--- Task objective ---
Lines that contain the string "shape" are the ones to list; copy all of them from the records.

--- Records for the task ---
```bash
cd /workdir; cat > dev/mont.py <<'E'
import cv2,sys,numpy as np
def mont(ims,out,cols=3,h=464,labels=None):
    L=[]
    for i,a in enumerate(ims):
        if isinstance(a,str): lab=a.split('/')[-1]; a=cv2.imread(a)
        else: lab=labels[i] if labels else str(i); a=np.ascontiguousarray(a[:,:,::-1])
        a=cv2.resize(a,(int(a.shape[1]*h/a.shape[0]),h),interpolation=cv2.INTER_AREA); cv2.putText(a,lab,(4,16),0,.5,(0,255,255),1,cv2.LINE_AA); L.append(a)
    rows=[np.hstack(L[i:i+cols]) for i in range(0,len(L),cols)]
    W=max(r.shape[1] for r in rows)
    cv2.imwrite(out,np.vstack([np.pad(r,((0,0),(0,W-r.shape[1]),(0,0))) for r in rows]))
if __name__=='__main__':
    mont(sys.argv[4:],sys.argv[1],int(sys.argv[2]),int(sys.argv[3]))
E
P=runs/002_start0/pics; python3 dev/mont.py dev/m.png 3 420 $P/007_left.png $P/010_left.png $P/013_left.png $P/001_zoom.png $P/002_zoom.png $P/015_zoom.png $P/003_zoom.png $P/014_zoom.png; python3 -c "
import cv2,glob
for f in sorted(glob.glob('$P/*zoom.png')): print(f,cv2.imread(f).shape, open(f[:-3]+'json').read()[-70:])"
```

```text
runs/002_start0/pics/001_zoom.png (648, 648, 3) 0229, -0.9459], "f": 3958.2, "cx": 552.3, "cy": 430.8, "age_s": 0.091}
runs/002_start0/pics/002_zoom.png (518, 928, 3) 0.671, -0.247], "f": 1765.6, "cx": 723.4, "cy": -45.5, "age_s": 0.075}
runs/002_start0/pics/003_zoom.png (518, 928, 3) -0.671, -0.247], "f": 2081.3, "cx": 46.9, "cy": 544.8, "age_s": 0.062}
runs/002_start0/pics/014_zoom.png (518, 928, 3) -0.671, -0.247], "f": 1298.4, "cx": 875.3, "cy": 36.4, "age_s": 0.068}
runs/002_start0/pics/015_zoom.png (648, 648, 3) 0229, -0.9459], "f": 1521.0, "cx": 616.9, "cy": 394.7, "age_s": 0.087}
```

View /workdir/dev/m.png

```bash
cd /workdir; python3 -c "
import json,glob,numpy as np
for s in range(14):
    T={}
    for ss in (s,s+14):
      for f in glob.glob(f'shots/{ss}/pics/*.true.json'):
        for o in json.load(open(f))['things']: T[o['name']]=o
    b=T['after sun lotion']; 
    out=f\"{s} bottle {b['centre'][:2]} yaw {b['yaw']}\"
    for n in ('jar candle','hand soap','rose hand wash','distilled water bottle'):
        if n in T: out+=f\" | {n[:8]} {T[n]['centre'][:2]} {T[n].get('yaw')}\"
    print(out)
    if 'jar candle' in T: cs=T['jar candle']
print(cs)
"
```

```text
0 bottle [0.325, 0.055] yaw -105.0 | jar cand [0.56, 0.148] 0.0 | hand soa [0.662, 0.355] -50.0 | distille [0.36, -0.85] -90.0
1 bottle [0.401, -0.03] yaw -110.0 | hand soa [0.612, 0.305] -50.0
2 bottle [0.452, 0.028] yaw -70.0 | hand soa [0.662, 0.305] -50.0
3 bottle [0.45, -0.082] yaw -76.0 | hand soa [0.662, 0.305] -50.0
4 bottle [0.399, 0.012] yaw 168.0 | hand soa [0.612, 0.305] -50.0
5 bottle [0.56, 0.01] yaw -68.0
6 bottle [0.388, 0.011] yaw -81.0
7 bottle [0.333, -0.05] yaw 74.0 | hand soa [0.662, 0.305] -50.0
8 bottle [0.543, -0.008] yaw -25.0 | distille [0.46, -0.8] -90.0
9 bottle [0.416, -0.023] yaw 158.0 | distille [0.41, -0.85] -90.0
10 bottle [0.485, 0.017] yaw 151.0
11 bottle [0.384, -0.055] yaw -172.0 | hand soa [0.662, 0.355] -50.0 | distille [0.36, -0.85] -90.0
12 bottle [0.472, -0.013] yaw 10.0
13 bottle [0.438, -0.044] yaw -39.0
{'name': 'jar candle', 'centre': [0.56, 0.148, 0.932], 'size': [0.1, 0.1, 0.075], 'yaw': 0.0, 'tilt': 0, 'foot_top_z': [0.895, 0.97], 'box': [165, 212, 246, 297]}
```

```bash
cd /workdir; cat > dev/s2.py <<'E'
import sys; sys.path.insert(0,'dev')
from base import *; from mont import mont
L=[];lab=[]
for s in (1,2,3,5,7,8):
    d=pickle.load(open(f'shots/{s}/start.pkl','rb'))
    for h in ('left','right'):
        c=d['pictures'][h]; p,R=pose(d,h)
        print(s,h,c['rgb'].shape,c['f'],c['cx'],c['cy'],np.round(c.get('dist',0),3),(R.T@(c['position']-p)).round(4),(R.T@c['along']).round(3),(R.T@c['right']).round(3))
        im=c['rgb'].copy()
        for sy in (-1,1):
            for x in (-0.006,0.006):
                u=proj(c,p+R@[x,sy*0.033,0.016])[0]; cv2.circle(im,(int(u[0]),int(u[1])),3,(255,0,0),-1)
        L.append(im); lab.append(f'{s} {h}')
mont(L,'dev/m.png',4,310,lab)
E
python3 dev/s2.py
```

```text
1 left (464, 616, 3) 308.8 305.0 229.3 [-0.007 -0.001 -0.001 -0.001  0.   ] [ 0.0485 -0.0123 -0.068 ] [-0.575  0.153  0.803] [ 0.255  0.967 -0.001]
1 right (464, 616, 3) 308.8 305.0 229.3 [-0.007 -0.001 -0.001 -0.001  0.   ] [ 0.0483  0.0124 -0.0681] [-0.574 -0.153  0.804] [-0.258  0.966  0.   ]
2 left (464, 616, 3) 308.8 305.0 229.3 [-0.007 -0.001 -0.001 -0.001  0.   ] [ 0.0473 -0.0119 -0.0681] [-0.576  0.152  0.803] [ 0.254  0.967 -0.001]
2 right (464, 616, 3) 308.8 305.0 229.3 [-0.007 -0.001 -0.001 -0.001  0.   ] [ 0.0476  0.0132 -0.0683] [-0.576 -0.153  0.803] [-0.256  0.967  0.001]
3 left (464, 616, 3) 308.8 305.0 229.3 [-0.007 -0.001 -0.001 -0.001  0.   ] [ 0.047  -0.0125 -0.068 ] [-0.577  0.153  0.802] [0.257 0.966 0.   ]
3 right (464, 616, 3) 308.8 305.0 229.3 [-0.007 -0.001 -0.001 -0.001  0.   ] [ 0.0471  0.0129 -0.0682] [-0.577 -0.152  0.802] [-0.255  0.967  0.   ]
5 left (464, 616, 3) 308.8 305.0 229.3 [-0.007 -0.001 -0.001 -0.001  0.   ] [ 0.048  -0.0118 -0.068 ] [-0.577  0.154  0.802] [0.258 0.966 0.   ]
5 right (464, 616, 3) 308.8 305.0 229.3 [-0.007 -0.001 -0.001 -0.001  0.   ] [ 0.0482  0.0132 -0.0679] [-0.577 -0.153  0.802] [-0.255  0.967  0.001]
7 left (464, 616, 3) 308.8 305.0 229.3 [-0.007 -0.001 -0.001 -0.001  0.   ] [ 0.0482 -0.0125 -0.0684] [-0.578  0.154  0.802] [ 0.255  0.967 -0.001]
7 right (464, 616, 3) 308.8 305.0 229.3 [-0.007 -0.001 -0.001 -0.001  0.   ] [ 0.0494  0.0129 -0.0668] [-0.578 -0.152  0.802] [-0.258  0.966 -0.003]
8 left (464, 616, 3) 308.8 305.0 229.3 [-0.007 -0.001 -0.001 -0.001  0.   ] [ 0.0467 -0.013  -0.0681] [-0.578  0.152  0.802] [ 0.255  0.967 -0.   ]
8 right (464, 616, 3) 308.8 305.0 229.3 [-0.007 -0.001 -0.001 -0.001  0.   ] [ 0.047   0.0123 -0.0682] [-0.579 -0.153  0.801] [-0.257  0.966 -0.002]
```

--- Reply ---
        a=cv2.resize(a,(int(a.shape[1]*h/a.shape[0]),h),interpolation=cv2.INTER_AREA); cv2.putText(a,lab,(4,16),0,.5,(0,255,255),1,cv2.LINE_AA); L.append(a)
    W=max(r.shape[1] for r in rows)
    cv2.imwrite(out,np.vstack([np.pad(r,((0,0),(0,W-r.shape[1]),(0,0))) for r in rows]))
for f in sorted(glob.glob('$P/*zoom.png')): print(f,cv2.imread(f).shape, open(f[:-3]+'json').read()[-70:])"
        print(s,h,c['rgb'].shape,c['f'],c['cx'],c['cy'],np.round(c.get('dist',0),3),(R.T@(c['position']-p)).round(4),(R.T@c['along']).round(3),(R.T@c['right']).round(3))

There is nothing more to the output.